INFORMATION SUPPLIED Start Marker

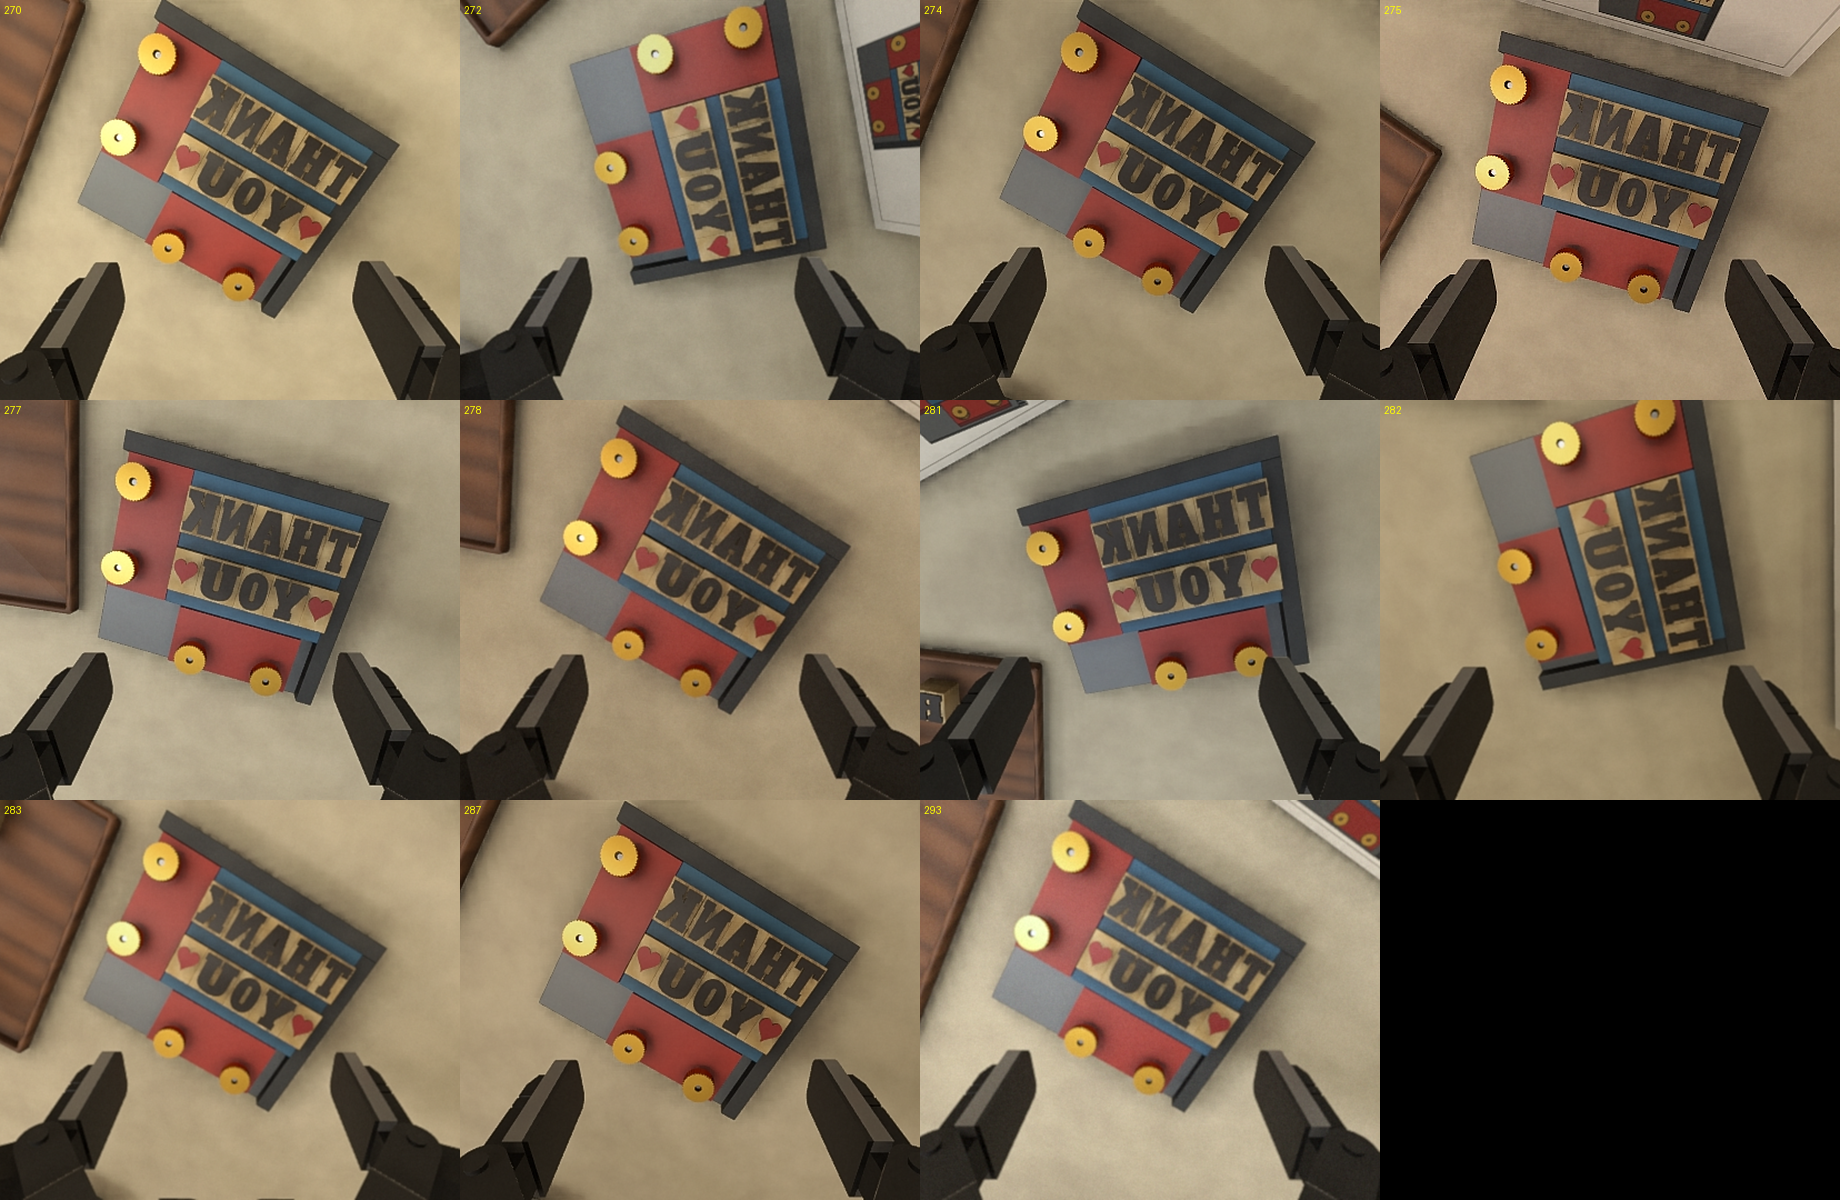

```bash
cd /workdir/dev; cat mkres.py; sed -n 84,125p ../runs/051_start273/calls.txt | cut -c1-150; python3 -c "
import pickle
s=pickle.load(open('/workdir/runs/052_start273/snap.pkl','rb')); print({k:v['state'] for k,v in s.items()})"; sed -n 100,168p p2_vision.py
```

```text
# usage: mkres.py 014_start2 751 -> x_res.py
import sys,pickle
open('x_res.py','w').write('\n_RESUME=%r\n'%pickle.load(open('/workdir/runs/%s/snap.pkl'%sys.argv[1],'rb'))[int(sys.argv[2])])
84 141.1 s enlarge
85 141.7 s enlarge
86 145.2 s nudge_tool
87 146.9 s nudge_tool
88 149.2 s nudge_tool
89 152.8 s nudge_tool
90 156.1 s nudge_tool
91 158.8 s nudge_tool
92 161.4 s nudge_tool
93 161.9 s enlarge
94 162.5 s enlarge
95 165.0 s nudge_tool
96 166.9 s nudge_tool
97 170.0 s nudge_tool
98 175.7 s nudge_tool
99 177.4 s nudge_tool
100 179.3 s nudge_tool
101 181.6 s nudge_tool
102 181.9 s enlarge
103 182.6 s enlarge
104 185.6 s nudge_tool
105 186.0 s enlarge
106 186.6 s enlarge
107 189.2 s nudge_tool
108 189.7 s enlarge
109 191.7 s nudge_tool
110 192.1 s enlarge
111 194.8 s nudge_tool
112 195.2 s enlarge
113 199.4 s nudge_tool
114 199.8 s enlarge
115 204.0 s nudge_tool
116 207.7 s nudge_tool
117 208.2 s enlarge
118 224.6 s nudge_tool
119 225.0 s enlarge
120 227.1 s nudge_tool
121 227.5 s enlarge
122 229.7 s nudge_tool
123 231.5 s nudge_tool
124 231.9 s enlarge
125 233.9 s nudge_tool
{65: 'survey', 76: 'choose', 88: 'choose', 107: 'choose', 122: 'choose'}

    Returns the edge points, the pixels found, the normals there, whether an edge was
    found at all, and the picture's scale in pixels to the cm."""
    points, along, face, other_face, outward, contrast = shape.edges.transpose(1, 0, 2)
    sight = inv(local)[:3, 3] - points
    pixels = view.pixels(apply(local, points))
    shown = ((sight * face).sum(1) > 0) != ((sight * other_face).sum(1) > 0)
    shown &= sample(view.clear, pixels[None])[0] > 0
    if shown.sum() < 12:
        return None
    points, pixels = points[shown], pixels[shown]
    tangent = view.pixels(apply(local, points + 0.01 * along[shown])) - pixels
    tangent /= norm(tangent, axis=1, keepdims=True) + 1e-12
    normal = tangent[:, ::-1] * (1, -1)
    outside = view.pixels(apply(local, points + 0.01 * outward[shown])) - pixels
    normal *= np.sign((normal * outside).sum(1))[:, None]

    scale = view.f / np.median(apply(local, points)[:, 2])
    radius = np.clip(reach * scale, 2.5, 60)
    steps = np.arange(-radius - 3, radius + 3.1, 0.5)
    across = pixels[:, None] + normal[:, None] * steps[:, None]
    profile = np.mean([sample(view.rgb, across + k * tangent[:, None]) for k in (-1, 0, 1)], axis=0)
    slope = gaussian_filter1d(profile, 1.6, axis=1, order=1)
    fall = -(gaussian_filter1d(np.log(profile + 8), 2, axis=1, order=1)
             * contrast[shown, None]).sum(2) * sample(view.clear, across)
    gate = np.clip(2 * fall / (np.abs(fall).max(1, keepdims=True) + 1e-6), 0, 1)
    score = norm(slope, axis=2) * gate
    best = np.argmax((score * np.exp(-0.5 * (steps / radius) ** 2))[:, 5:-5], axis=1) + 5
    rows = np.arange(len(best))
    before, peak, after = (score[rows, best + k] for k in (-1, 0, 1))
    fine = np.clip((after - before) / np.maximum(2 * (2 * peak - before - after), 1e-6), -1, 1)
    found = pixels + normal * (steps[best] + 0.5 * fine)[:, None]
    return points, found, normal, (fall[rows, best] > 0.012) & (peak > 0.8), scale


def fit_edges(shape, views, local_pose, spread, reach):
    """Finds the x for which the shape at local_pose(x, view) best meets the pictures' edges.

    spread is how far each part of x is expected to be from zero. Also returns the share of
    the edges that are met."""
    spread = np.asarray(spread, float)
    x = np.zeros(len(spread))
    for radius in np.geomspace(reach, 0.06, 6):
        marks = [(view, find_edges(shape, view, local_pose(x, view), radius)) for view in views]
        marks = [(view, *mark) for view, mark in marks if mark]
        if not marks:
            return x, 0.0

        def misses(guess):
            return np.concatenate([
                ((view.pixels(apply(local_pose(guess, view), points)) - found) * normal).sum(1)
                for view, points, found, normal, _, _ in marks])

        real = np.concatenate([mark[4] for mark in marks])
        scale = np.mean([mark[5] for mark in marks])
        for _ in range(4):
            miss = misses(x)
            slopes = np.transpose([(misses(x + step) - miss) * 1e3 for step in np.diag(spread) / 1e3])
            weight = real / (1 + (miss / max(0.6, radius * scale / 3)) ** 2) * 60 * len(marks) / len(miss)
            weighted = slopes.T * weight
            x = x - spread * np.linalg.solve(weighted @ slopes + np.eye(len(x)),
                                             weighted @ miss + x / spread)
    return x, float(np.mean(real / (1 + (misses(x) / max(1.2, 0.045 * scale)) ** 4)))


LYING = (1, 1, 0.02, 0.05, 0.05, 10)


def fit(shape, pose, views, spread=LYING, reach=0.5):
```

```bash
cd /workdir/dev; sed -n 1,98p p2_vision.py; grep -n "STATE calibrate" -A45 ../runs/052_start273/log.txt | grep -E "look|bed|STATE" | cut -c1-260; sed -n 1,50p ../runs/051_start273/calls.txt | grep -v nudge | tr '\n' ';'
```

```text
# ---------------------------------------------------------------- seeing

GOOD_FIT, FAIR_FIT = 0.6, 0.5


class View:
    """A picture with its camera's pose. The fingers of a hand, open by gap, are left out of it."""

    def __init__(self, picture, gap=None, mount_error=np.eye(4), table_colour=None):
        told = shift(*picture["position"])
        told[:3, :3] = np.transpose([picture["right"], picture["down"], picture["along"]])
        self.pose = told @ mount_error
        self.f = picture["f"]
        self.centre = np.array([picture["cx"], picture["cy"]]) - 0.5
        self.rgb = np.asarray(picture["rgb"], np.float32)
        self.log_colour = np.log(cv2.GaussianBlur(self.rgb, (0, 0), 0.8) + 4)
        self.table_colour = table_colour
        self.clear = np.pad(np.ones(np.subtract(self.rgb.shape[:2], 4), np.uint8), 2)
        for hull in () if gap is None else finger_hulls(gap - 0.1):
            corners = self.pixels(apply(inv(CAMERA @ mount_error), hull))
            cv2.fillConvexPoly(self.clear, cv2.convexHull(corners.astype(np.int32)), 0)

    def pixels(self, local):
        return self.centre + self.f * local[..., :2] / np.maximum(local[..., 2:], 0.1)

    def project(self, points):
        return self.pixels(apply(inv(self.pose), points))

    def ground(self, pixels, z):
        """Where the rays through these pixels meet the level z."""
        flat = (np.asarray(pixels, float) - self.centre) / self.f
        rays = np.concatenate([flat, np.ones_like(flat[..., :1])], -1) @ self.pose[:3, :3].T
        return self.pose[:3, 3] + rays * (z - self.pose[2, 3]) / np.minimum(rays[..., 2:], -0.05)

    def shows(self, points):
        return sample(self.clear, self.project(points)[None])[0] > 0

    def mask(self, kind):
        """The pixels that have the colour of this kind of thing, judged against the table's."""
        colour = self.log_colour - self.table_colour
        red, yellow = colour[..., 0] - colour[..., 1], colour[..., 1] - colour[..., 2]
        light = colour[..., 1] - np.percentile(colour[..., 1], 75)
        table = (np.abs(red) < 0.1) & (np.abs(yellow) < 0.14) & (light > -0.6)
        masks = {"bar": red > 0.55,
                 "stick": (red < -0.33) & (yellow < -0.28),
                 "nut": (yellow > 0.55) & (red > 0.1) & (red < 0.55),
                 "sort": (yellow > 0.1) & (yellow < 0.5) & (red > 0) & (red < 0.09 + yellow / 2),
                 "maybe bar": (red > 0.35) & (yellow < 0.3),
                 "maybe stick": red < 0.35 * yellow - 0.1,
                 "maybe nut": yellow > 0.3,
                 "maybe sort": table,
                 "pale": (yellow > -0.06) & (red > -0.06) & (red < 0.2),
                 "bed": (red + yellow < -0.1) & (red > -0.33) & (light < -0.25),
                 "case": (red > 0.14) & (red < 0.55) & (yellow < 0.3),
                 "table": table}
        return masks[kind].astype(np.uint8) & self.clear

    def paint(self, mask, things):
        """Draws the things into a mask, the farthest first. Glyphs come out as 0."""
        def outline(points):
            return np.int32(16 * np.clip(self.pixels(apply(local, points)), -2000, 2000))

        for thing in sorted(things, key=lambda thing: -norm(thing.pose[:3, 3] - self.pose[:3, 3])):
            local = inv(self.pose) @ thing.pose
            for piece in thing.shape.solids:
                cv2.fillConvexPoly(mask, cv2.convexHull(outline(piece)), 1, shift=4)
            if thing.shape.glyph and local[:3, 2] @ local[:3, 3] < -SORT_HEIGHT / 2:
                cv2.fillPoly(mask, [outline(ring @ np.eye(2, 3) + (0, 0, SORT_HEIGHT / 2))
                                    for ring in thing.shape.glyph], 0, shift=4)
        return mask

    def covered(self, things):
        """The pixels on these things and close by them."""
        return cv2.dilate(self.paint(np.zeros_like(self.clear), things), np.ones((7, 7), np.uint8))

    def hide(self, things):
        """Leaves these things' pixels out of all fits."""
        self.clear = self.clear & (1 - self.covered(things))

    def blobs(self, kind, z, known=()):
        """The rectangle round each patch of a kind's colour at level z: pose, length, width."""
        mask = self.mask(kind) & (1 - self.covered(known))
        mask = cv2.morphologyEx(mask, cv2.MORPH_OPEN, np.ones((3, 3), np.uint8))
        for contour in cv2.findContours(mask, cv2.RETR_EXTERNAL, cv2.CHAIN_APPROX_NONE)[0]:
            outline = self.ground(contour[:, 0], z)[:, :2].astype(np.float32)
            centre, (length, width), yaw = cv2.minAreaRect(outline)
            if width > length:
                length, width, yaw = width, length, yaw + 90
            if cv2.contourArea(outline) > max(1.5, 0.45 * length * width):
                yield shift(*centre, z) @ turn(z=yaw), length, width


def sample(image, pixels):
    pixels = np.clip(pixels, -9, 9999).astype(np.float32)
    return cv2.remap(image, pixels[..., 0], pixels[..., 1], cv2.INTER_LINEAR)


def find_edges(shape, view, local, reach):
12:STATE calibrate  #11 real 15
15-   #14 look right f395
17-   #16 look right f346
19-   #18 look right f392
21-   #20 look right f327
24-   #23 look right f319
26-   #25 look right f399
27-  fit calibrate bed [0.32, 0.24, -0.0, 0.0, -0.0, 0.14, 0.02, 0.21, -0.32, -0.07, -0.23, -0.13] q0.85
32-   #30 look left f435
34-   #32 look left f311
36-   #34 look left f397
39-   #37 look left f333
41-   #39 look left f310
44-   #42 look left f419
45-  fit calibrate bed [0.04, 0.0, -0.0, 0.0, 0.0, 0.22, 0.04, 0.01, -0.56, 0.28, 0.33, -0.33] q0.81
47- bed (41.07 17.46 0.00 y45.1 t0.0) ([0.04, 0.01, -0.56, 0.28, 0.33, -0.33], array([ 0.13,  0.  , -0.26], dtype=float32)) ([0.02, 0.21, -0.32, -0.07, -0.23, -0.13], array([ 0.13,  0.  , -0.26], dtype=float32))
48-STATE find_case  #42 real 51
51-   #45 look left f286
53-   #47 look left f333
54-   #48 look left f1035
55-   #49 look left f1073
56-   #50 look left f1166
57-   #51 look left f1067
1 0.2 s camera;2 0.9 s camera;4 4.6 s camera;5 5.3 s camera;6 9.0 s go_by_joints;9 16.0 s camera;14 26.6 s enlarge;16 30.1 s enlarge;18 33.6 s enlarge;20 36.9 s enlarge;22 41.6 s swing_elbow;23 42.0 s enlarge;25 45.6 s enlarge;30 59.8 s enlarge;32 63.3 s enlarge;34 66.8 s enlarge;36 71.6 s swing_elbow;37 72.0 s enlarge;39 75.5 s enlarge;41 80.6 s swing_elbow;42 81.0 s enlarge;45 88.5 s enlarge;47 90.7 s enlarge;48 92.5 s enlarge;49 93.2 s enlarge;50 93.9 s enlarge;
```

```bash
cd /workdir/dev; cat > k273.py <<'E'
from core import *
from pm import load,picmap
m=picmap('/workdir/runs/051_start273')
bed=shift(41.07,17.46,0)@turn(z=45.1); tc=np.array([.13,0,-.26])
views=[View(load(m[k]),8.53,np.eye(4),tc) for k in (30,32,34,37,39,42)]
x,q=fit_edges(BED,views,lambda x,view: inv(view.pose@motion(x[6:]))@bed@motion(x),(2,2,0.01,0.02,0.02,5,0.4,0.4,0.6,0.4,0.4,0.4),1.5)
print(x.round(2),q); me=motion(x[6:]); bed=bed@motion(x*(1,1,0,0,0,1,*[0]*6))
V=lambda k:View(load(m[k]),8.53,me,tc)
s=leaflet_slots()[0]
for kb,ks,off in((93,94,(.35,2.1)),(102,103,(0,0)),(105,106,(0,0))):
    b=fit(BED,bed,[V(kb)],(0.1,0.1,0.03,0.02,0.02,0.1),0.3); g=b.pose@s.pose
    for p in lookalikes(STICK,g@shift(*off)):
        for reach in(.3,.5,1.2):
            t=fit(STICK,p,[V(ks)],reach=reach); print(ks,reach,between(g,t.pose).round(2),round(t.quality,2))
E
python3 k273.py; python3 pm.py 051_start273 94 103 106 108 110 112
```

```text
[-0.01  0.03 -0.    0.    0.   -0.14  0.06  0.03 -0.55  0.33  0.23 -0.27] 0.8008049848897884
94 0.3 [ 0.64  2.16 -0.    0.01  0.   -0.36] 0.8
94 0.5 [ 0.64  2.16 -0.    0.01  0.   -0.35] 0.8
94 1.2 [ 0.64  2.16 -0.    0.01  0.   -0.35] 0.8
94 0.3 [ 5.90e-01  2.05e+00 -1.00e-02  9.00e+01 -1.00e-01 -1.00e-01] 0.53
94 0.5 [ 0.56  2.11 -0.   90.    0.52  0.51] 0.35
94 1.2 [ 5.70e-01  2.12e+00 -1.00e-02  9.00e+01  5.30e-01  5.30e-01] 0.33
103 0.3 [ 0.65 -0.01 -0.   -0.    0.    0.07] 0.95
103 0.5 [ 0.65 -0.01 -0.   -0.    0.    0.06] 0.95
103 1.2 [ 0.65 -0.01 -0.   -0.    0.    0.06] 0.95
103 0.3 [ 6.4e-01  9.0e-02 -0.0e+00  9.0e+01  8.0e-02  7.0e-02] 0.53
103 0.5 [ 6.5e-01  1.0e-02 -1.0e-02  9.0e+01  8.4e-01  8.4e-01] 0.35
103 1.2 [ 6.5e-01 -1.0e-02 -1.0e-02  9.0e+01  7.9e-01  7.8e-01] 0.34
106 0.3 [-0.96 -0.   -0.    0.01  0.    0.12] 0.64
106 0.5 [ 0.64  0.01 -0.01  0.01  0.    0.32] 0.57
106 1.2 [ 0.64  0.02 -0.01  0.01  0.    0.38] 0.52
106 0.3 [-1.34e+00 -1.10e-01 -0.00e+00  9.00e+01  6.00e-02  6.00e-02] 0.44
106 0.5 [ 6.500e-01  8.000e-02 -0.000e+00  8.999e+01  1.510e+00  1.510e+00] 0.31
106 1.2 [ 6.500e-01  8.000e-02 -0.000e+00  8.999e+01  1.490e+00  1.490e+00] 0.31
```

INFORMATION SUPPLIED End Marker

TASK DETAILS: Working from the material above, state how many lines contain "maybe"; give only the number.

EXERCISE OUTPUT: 4